Kuwait Sells Dow Chemical's Petchem Venture
OREANDA-NEWS. Kuwait plans to offer to the public the shares in Kuwaiti joint ventures which U.S. petrochemicals giant Dow Chemical Co plans to sell off, state news agency KUNA quoted a senior Kuwaiti executive as saying.
Dow Chemical announced last week that as part of a USD 7-USD 8.5 billion divestiture plan, it would reduce its equity positions in all of its Kuwaiti ventures, in order to release capital for other strategic purposes. It did not give details.
The U.S. company's investments in Kuwait include a stake in EQUATE, a tie-up with the Kuwaiti government's Petrochemical Industries Co (PIC) and two other local partners, Boubyan Petrochemical Co and Qurain Petrochemical Industries Company . EQUATE produces over 5 million tonnes of petrochemical products annually.
KUNA quoted PIC's chief executive Asaad al-Saad as telling a news conference that the shares which Dow Chemical divested would be offered to Kuwaiti citizens in initial public offers.
He did not elaborate on how these offers would work or when they would occur. Consultants will be hired to assess the size of Dow Chemical's assets in Kuwait, and the U.S. firm will remain a strategic partner of PIC, he said.
Dow Chemical's other joint ventures in the country include Kuwait Olefins Co, which owns an ethane cracker and an ethylene glycol production unit, and Kuwait Styrene Co, which makes styrene monomer.

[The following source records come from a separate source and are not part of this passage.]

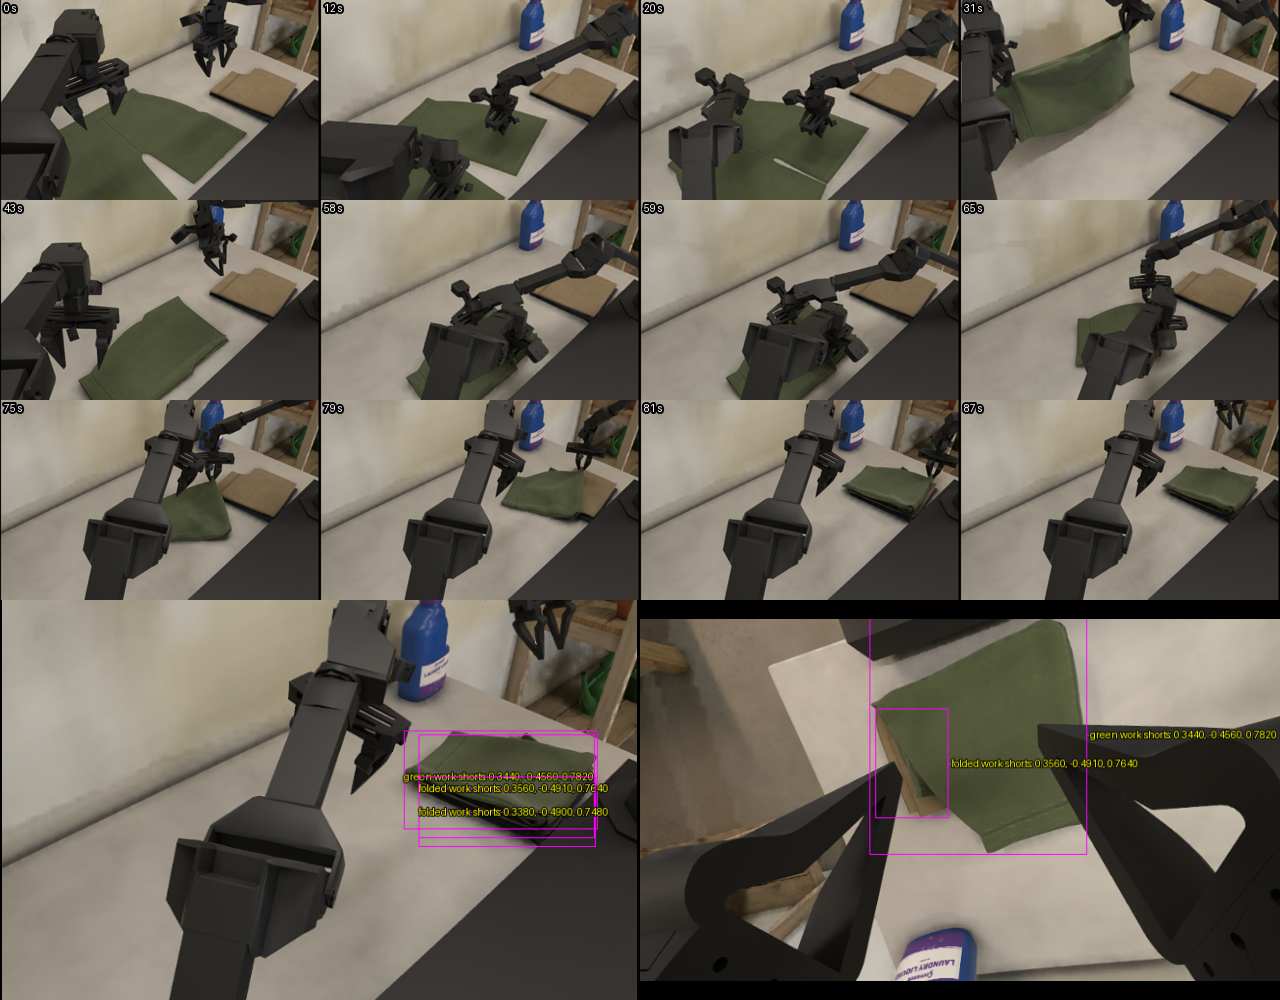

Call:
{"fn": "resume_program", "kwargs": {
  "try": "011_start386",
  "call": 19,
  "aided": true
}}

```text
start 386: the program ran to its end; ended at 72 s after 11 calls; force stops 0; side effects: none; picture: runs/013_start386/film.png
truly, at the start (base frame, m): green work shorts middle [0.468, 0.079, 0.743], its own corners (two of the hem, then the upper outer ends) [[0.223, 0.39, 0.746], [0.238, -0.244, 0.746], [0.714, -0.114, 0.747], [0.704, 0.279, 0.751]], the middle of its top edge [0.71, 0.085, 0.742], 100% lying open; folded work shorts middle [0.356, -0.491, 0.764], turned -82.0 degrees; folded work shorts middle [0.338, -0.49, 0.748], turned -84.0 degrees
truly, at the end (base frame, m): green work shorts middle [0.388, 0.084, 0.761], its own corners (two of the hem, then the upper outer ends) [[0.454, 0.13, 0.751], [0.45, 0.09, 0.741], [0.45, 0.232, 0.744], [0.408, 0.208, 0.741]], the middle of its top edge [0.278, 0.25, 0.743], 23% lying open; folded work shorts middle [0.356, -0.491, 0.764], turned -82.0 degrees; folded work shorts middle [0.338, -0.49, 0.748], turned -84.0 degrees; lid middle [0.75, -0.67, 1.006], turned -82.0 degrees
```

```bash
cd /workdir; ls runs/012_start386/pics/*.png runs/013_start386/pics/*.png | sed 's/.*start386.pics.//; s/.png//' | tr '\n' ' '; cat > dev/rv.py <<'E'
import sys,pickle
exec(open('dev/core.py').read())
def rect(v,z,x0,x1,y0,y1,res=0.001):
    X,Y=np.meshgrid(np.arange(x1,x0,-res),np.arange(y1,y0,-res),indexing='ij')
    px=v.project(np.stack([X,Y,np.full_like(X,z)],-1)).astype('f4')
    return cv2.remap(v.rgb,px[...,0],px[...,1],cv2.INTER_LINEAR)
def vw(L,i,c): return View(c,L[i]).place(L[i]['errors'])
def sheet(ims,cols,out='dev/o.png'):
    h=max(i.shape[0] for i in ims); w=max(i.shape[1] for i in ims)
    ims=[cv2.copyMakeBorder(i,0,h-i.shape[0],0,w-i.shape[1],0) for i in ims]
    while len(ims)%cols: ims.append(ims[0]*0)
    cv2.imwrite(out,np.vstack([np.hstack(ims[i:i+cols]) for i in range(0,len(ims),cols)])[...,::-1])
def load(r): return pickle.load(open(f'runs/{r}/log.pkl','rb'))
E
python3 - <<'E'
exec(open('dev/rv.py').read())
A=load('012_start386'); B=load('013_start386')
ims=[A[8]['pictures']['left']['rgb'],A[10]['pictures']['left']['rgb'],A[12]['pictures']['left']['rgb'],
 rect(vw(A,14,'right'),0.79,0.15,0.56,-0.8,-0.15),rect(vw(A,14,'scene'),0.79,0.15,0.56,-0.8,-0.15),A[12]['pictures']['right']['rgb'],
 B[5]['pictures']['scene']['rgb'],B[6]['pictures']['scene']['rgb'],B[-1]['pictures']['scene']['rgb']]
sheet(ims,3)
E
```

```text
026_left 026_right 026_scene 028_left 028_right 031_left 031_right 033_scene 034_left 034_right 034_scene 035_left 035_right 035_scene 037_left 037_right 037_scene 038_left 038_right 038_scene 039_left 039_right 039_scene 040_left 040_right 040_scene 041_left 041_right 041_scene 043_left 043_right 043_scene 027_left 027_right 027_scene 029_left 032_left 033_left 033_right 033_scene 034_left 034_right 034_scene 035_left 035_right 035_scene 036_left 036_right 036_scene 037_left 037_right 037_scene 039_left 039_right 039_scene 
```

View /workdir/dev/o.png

In the last several months, Kuwait's government has shown renewed interest in offering shares in state-controlled assets to the public, as a way to share the country's oil wealth with its citizens and impose market more discipline on companies.
Last month sovereign wealth fund Kuwait Investment Authority said it had decided to resume selling stakes in big local firms to the public, aiming to offer its stake in Kuwait Investment Co in the first half of 2015.
Dow Chemical has had a sometimes rocky relationship with PIC; last year it received USD 2.2 billion in damages from PIC after an international arbitrator ruled against the Kuwaiti firm for pulling out of a planned plastics joint venture in 2008.
However, Saad denied the dispute had anything to do with Dow Chemical's divestment decision, KUNA reported.